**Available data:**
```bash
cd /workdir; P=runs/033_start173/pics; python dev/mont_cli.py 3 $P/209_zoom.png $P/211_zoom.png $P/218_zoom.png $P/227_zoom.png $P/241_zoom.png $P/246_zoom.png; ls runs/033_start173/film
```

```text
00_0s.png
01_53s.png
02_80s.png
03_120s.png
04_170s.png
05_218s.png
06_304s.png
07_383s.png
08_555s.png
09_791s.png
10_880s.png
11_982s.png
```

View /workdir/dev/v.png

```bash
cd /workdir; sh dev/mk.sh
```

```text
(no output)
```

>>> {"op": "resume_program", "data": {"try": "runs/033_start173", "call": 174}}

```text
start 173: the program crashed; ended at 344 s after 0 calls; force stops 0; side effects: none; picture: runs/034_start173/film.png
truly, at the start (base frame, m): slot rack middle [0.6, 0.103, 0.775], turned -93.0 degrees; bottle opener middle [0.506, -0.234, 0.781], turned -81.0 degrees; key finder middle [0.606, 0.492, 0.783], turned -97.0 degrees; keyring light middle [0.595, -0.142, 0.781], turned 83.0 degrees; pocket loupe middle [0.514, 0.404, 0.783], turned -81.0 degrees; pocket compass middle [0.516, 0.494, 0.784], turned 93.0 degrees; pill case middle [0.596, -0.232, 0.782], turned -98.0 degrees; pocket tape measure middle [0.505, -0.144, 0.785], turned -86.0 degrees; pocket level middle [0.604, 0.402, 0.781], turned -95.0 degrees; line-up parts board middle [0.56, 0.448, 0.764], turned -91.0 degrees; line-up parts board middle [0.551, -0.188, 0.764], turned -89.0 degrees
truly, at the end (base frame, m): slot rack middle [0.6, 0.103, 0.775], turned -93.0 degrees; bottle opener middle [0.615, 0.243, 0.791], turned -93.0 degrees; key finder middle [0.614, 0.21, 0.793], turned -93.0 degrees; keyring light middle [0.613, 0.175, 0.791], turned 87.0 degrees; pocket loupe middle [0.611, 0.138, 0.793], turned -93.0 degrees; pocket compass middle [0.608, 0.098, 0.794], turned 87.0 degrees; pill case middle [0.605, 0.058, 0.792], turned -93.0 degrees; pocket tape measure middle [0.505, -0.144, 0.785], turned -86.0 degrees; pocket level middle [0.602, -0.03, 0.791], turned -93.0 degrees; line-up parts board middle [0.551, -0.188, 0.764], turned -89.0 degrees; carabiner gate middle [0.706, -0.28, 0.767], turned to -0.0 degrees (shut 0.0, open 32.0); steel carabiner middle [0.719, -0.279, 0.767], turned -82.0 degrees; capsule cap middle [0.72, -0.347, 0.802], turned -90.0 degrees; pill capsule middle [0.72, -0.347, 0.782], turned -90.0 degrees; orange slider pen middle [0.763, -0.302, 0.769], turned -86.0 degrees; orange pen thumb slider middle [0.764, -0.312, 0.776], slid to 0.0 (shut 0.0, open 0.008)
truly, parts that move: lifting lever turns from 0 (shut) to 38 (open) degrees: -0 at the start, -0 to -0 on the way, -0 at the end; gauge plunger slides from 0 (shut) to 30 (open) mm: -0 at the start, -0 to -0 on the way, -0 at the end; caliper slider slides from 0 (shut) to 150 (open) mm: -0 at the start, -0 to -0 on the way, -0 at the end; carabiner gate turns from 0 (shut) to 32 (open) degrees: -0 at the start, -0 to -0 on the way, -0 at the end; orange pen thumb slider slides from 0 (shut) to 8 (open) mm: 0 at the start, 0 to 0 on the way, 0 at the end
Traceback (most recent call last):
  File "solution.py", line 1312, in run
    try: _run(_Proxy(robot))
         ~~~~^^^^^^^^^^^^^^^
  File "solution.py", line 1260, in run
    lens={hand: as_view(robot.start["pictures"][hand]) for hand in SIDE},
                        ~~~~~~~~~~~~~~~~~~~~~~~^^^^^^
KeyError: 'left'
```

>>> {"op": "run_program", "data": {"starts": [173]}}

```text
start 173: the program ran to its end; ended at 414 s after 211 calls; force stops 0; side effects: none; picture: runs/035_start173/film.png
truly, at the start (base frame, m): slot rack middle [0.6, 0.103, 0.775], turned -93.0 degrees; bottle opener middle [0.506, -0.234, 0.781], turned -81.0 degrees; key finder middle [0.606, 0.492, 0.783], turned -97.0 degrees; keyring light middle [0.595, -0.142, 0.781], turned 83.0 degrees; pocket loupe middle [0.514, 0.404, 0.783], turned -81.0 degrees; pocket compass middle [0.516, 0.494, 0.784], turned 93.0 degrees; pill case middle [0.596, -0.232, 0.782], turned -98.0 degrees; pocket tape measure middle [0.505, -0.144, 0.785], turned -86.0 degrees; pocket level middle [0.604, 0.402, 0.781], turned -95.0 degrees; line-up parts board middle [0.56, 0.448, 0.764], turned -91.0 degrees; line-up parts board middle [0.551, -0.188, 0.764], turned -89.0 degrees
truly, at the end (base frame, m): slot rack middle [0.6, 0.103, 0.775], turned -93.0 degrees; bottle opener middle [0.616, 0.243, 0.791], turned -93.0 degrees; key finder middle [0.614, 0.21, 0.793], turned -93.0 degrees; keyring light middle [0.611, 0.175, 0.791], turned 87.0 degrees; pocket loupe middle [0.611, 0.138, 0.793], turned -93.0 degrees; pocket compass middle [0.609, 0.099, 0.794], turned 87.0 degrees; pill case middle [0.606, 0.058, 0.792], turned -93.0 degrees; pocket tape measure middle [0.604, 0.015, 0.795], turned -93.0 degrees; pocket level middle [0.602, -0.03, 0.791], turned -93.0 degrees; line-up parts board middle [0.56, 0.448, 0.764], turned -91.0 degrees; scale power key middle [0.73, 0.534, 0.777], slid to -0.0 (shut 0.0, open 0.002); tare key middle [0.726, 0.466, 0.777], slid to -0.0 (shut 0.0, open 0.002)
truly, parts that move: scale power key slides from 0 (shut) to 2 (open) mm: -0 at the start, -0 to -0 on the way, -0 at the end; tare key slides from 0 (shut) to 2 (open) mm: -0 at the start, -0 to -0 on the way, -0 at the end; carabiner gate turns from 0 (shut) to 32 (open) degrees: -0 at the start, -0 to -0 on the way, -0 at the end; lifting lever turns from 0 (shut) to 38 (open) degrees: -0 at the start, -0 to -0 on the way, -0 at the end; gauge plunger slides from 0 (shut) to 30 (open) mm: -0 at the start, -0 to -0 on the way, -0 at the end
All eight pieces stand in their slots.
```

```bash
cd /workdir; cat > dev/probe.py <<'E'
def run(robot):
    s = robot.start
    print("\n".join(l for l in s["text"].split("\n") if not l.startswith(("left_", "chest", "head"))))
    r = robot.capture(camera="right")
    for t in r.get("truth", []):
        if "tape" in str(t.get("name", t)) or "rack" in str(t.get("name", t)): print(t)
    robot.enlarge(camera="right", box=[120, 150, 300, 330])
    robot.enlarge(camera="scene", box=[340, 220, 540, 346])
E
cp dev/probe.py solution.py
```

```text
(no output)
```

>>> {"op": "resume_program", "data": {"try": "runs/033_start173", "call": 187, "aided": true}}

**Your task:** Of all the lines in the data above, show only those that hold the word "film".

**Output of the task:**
cd /workdir; P=runs/033_start173/pics; python dev/mont_cli.py 3 $P/209_zoom.png $P/211_zoom.png $P/218_zoom.png $P/227_zoom.png $P/241_zoom.png $P/246_zoom.png; ls runs/033_start173/film
start 173: the program crashed; ended at 344 s after 0 calls; force stops 0; side effects: none; picture: runs/034_start173/film.png
start 173: the program ran to its end; ended at 414 s after 211 calls; force stops 0; side effects: none; picture: runs/035_start173/film.png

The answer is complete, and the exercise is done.